The long-term decline of the personal computing market is down to a range of factors, including many consumers’ preference for smartphones.
However, even smartphone sales are now falling. A further decline of 2.5 percent is expected to hit smartphone sales in 2019, mainly as a result of lengthening replacement cycles and the ban on Huawei accessing technology from U.S. suppliers.
“If mobile phones don’t provide significant new utility, efficiency or experiences, users won’t upgrade them, and will consequently increase these devices’ lifespans,” said Gartner analyst Ranjit Atwal.
3. The automotive industry is in trouble
Automotive sales also have significant impact on the semiconductor industry. And according to Nina Turner, research manager for semiconductors at IDC: “The decline in automobile unit sales in 2018 lowered overall growth in automotive semiconductors.”
The downward trend looks certain to extend to 2019, where global vehicle sales is predicted to shrink by more than 4 million cars.
In the first two quarters of the year alone, global auto sales, according to Bloomberg Intelligence, were already down 6.5 percent and 7 percent from a year earlier.
The world’s largest market, China, has also seen auto sales fall for 12 consecutive months, due to “slowing economic growth, trade-related turmoil, and a weak consumer demand, exacerbated by newer and stricter emissions rules.”
4. Global trade is in the doldrums
With the growing use of semiconductors across many sectors, the current global economic and trade malaise has also hurt the industry.
The International Monetary Fund (IMF) has downgraded its forecasts for global growth for both 2019 and 2020 by 0.1 percent. This year’s expected result of 3.2 percent is the weakest growth rate for 10 years, amid uncertainty caused by “rising geopolitical tensions” such as the U.S.–China trade war and Brexit.
“Trade volume growth declined to around 0.5 percent year-on-year in the first quarter of 2019 after dropping below 2 percent in the fourth quarter of 2018,” according to the IMF, which cited Asia as the region where the slowdown was more significant.
The trade growth outlook shows little sign of improvement, according to the GTB.

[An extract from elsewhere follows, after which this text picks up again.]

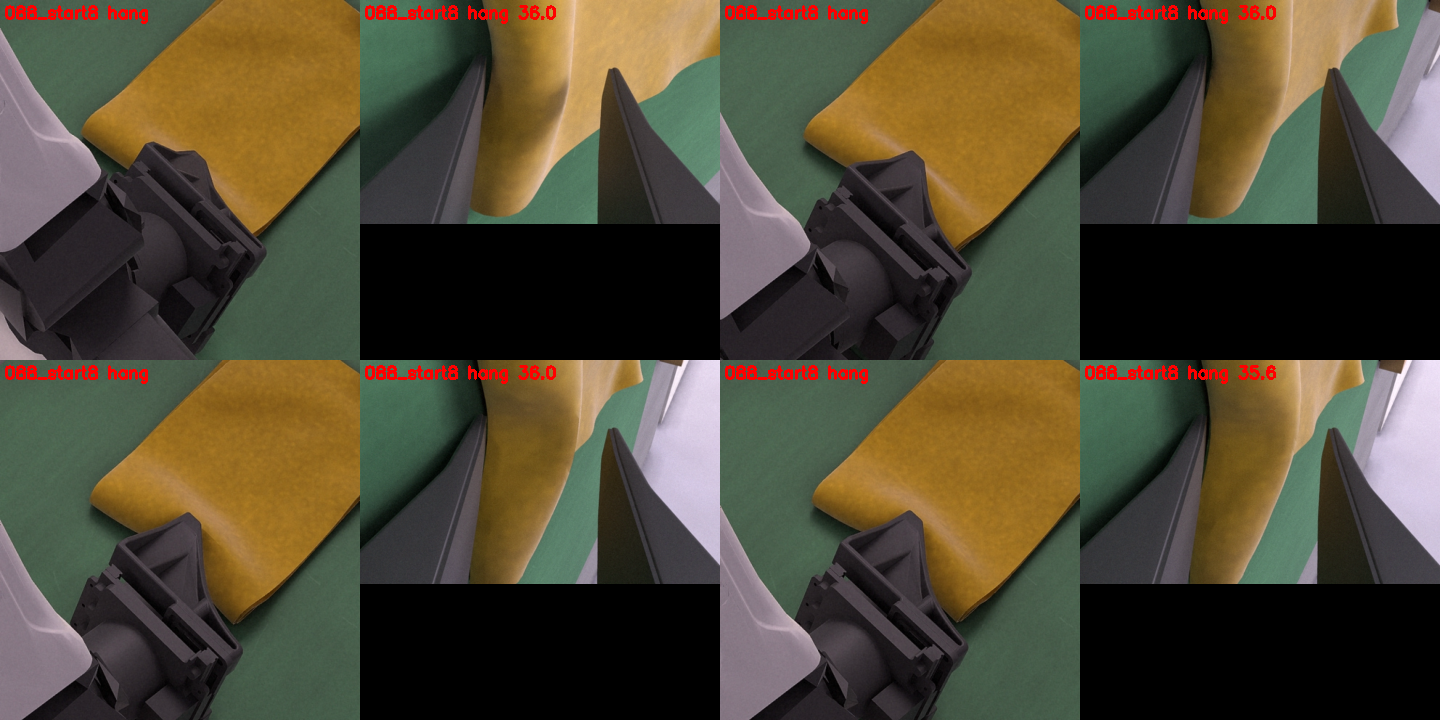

The GTB’s world index dropped by 20 percent over the first half of 2019. However, the downward trend has slowed down significantly — the September index sits at 47 points after a huge loss of eight points in the previous quarter ending in June.
5. More industries are transforming
The longer-term outlook for semiconductors is more bullish, with revenues expected to recover in 2020 and grow at a steady 2 percent yearly until 2023.
New technologies seem to be helping. The proliferation of 5G networks and devices is generating new demand, which would likely ramp up smartphone sales next year.
A forecast by professional services firm PwC estimates a fivefold increase in the market for AI-related semiconductors by 2022. Meanwhile, autonomous vehicle-enabling technologies will drive three to four times more growth than the overall semiconductor market, according to IDC’s Turner.
The Internet of Things (IoT) is another promising growth area, as digital transformation continues to roll out across more industries and business functions. Smart devices, powered by semiconductor chips, are increasingly used for improving operations in key industries and even in the building of smart homes and smart cities of the future.
Amid the economic doom and gloom, the advancement of emerging technologies may very well be the stimulus to power the ailing semiconductor industry forward.